Hi, I hope I am in the right forum?!!
I had a rather significant event in life 3 years ago where my house burnt down from a lightning strike. The reason for explaining this is that I had a CCTV system prior to this that was replaced by the insurers at the time. Unfortunately, like with many of these situations it was not smoothly managed and the builder asked the electrician rewiring the house to fit the wires as he had not found a dedicated CCTV expert early enough to do the work. As such, the 'non-expert' electrician fitted the wrong Coax cable and a 'poor quality' power cable to the cameras. The security company accepted the job, and they came in and installed the 4 PTZ HD cameras using the cabling that had been supplied (it was a timing issue as first fix had to be completed and second fix was finished by the time the security company were available).
The problem though was that when the poor quality cable was connected there was no video at all (literally even on a 10m cable there was no video returned). So the builder then subsequently ran the correct coax cable (as directed by the security company). When this was completed everything worked apart from one camera on the longest run (which is roughly 30m) which never responded well to the PTZ commands (by that I mean it only responded to every 2nd or 3rd command and very often would start to spin with no easy way to stop it).

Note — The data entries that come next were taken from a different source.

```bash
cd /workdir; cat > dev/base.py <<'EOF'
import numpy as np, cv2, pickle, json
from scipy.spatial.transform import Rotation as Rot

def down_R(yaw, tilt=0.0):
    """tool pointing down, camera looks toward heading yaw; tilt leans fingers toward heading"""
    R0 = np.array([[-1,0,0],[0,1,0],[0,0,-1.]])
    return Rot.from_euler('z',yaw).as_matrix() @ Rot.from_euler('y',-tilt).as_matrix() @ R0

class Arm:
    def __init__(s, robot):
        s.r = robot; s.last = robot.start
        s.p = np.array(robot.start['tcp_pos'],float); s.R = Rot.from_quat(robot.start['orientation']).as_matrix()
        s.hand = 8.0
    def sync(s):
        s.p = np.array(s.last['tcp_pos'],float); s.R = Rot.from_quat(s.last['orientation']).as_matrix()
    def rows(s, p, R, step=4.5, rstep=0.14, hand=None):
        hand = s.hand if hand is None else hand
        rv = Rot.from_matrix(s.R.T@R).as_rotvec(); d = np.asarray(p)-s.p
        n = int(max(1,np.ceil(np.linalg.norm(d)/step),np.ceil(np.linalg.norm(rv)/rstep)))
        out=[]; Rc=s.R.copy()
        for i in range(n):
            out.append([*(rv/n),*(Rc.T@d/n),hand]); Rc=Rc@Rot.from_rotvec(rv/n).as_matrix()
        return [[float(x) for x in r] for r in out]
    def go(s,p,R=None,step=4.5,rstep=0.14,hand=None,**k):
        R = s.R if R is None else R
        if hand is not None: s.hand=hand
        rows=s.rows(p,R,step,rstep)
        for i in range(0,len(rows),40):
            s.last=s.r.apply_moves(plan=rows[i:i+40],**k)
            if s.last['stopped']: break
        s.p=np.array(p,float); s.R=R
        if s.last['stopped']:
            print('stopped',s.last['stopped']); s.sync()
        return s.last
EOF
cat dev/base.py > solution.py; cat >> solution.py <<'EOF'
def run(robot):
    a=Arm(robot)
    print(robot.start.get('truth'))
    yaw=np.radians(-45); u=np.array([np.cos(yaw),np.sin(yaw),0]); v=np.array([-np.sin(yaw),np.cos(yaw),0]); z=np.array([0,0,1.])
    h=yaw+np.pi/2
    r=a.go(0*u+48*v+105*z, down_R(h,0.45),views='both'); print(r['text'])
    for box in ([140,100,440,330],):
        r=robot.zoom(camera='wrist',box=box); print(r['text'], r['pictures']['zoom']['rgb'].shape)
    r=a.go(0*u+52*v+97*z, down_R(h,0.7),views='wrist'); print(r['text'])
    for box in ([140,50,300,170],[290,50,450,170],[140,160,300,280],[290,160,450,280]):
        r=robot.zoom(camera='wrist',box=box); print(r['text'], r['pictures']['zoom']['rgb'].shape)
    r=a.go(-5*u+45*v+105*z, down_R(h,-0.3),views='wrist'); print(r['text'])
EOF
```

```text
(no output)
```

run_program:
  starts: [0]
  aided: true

I essentially had to accept this situation as I had bigger arguments at the time, and I felt somewhat sorry for the security company as they inherited the problem (even though they accepted the job ... but they accepted it to try and help rather than any other reason). They did test the camera with a separate coax cable run outside to the camera at the time and it worked without a problem. They also went exploring for interference with the coax and found nothing. Also to add, 2 of the camera coax cables run together for the bulk of their journey, with the troublesome cable running a further 7m but there are no electrical cables anywhere near where the 7m of cable is ... the one camera works without a problem suggesting that interference is not the main cause?
Recently though (about 2 months ago) 3 of the cameras stopped working (including the troublesome one). Basically they kept rebooting and at night were particularly bad. After a significant amount of research, I realised that it was probably a voltage drop issue over the dodgy power cable that was still there. And again after research of solutions I found that the best answer was to push 24V through the power cables and then convert whatever voltage is at the other end into 12V, so each camera receives it's full voltage. This has largely worked, as I and a friend did this yesterday and the cameras are all working seemingly as they did previously ... apart from the original troublesome one that if anything is even less responsive now than before.
I was hoping that some wise expert on the forum might know what is causing this and have a simple solution? As a non-expert I thought that possibly the UTC PTZ commands were degrading as well and that a booster (if one exists) might solve this? Otherwise, I wondered whether even the 24V is insufficient to be converted to the 12V at the other end?
I have a HikVision DVR with 8 BNC channels and 2 IP channels (the 2 IP channels are full).
There are 4 external PTZ HD cameras as I have described (I am not actually sure the manufacturer as they are not HikVision).
The original cables were the Swann CCTV cables which were power/Video/control all joined together... I also wondered whether I try to use the control cable with the power cable to increase the size of the cable for power (not yet tried this in part as I will have to solder on a ladder as these cables have been cut back)?
The new Coax cable I don't know what make it is, but it has worked well and was a much thicker and better insulated cable than the Swann equivalent.
Any help will be gratefully received!!